Common prefrontal cortex (PFC) lipid changes after chronic unpredictable stress (CUS) and exogenous corticosterone (CORT) exposure. Common altered lipid species composition in the prefrontal cortex of adult rats submitted to 4 weeks of CUS or (red bars) submitted to 4 weeks of subcutaneous CORT (40mg/kg) injections (pink bars).
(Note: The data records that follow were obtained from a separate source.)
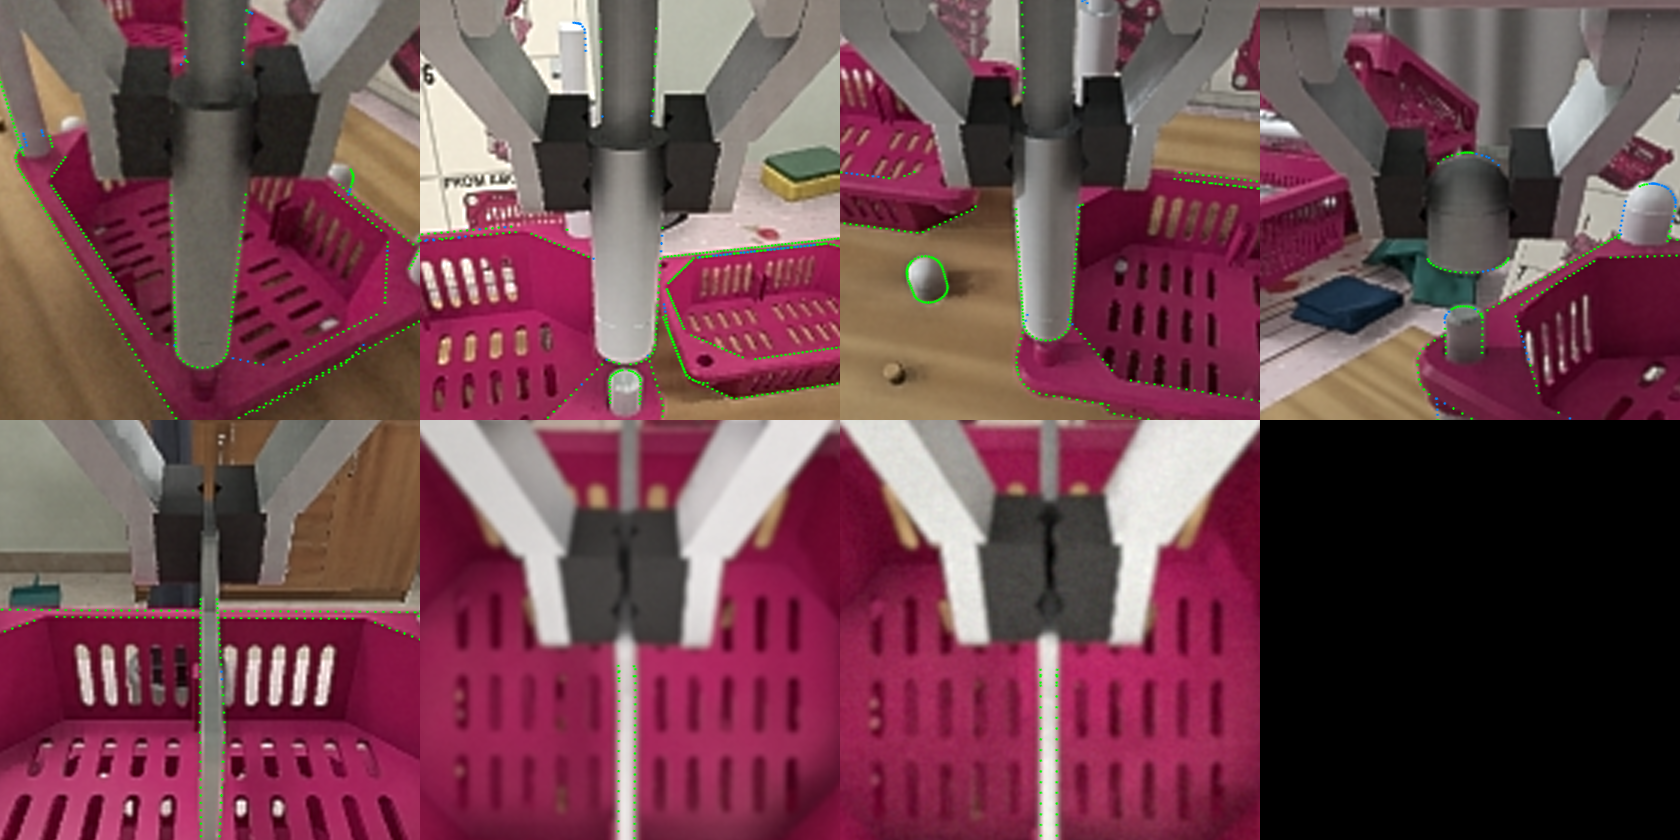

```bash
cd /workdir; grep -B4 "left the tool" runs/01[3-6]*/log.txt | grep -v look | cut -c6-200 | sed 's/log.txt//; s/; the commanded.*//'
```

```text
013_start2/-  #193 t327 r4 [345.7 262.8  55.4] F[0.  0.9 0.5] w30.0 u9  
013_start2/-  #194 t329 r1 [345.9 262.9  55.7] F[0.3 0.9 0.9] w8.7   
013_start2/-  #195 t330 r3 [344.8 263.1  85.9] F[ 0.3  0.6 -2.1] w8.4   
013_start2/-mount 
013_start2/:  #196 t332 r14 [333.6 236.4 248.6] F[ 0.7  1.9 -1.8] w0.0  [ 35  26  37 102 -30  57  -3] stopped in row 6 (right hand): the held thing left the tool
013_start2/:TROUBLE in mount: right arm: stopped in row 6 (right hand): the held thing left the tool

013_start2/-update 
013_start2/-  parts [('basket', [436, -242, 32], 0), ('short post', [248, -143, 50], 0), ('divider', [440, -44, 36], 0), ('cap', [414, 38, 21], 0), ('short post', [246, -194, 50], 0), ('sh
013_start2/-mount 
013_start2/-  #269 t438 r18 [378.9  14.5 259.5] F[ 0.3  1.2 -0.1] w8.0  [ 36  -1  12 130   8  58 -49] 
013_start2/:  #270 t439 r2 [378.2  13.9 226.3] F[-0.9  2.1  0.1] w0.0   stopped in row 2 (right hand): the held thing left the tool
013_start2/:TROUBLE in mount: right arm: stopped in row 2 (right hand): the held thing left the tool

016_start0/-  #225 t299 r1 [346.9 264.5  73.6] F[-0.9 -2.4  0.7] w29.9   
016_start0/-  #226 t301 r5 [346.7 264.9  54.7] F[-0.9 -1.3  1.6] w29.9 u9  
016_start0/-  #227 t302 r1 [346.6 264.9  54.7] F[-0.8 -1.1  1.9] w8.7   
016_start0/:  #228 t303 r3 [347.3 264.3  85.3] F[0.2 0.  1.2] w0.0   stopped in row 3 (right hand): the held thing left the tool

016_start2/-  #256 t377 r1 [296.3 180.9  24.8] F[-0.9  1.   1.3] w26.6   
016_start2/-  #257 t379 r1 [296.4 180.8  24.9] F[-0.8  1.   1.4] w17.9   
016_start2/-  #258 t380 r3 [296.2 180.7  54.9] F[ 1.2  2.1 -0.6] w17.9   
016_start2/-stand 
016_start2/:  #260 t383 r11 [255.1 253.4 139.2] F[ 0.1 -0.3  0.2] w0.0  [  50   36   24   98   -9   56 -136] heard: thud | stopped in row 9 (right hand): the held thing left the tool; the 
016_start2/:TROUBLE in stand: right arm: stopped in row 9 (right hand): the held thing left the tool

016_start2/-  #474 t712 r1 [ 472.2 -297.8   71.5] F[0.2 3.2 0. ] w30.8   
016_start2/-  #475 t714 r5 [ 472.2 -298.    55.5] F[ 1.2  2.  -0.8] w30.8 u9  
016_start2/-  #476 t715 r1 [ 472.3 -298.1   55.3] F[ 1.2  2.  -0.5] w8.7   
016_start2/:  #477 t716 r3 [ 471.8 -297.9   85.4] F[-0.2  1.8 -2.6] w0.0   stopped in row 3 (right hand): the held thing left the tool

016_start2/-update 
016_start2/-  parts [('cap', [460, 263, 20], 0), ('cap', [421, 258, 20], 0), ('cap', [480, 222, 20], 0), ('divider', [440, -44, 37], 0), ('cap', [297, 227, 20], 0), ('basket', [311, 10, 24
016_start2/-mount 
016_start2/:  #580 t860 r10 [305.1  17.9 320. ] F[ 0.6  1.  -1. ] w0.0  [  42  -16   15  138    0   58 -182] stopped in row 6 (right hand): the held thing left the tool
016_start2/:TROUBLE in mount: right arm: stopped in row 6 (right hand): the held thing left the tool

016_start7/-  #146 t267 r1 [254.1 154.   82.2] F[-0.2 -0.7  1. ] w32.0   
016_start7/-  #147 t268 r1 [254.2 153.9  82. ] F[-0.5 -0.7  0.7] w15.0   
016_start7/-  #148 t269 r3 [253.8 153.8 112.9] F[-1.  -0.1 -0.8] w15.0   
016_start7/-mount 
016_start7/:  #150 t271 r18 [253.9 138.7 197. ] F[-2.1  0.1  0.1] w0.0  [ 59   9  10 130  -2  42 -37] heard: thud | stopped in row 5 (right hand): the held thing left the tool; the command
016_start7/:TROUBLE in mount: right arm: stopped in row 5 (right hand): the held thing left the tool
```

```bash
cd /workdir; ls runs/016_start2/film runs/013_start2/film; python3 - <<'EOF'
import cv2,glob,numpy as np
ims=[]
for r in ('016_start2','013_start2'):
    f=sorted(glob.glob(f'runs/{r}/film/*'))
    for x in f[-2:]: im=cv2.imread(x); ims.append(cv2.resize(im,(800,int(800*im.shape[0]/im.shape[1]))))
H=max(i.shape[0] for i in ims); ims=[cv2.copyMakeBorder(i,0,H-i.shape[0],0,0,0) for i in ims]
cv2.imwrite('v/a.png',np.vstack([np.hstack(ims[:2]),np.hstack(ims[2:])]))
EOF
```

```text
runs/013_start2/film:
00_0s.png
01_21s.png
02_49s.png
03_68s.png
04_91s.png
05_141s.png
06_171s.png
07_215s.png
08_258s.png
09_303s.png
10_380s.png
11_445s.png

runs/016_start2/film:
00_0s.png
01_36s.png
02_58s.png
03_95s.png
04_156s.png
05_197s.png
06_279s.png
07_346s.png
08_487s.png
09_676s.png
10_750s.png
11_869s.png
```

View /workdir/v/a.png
Results are expressed as percentual change ratio with each control group; for the CUS the ratio values are relative to control handled animals; for the CORT injected animals the ratio values are relative to vehicle injected animals. Cer, ceramide; PA, phosphatidic acid; PC, phosphatidylcholine; PCe, ether phosphatidylcholine; PE, phosphatidylethanolamine; PEp, plasmalogen phosphatidylethanolamine; PG, phosphatidylglycerol; LPC, lysophosphatidylcholine. N = 10 per group. Results are presented as mean and bars as standard error of the mean. * p ≤ 0,05; ** p ≤ 0,01; *** p ≤ 0,001.